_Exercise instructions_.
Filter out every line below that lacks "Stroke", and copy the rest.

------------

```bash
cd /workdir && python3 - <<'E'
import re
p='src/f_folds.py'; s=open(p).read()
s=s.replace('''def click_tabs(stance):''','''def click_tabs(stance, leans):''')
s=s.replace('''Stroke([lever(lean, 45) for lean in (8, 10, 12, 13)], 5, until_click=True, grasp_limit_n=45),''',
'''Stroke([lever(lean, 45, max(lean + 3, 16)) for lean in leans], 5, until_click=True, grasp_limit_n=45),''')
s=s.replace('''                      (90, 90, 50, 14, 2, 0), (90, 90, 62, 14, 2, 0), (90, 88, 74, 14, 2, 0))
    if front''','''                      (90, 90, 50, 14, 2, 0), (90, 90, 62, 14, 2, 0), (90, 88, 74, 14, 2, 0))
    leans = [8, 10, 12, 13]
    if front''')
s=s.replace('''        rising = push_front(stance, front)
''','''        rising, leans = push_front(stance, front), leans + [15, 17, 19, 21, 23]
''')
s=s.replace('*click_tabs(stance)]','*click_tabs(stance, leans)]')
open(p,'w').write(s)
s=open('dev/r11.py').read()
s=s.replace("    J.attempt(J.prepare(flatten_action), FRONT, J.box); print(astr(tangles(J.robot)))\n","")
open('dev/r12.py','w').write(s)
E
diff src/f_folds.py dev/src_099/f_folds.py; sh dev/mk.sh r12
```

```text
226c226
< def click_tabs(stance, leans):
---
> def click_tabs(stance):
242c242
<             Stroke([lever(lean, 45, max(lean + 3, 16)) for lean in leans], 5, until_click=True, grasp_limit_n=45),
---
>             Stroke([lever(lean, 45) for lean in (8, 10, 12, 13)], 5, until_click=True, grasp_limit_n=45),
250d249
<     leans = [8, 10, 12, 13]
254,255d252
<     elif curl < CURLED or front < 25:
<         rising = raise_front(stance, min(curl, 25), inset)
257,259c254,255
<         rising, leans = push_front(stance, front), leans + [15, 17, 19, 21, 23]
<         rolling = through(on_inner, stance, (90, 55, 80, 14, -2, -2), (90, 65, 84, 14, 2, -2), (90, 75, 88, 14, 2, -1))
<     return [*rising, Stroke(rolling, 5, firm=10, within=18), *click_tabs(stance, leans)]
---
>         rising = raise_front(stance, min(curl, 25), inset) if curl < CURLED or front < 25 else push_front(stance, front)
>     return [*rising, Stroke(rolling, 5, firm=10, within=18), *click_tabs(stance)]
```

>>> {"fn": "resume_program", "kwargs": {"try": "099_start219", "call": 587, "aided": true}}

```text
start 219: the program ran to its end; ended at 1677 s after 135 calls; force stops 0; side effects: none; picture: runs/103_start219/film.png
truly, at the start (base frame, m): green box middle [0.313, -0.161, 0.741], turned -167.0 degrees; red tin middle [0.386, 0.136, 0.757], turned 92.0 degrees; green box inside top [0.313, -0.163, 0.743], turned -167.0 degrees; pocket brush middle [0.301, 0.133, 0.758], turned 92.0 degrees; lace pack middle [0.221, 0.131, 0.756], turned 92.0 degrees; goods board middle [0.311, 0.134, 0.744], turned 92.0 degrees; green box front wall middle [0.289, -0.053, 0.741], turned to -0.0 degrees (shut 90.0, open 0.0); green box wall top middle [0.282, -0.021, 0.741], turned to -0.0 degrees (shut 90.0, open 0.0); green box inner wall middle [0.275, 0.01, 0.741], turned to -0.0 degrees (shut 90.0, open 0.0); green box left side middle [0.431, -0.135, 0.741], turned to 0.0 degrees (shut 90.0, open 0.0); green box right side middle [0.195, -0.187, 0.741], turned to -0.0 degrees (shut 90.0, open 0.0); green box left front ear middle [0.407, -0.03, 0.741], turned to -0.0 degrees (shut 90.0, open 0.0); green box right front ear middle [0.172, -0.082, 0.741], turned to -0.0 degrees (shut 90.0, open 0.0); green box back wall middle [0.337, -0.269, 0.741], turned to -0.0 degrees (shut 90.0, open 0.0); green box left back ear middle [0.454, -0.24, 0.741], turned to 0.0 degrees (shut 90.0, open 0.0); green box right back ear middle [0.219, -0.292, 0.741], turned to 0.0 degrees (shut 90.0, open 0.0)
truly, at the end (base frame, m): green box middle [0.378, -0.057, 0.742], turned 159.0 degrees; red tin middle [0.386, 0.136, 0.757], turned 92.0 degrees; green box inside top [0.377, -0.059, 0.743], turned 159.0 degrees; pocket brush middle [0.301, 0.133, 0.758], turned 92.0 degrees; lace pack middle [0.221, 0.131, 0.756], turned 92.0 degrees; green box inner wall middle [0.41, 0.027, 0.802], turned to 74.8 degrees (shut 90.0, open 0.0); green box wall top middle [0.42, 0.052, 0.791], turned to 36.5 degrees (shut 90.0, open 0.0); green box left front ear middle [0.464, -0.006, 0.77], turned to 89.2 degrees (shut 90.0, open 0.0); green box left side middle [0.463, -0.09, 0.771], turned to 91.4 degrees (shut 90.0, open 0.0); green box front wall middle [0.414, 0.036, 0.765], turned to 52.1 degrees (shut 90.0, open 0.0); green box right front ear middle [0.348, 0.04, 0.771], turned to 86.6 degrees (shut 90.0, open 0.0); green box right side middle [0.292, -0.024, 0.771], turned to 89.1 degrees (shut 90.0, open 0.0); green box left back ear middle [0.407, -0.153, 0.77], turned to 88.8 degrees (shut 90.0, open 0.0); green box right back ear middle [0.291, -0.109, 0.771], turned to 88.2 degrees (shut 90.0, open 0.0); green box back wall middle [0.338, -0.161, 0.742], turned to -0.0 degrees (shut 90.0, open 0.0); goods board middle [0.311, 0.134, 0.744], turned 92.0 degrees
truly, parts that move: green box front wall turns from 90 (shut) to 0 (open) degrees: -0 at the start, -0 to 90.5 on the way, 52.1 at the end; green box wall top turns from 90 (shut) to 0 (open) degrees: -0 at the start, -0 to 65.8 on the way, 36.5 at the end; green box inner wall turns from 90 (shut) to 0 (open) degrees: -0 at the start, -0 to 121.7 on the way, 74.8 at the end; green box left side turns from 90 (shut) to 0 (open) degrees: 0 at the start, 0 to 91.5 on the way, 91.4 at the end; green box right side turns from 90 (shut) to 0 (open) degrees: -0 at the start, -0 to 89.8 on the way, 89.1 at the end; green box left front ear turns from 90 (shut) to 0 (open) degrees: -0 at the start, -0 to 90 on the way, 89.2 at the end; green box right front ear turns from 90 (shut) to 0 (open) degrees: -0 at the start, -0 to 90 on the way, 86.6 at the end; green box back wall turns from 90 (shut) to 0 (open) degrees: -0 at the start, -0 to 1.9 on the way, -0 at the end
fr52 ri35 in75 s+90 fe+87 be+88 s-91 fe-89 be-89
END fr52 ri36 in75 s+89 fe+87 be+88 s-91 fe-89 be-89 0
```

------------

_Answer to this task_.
s=s.replace('''Stroke([lever(lean, 45) for lean in (8, 10, 12, 13)], 5, until_click=True, grasp_limit_n=45),''',
'''Stroke([lever(lean, 45, max(lean + 3, 16)) for lean in leans], 5, until_click=True, grasp_limit_n=45),''')
<             Stroke([lever(lean, 45, max(lean + 3, 16)) for lean in leans], 5, until_click=True, grasp_limit_n=45),
>             Stroke([lever(lean, 45) for lean in (8, 10, 12, 13)], 5, until_click=True, grasp_limit_n=45),
<     return [*rising, Stroke(rolling, 5, firm=10, within=18), *click_tabs(stance, leans)]
>     return [*rising, Stroke(rolling, 5, firm=10, within=18), *click_tabs(stance)]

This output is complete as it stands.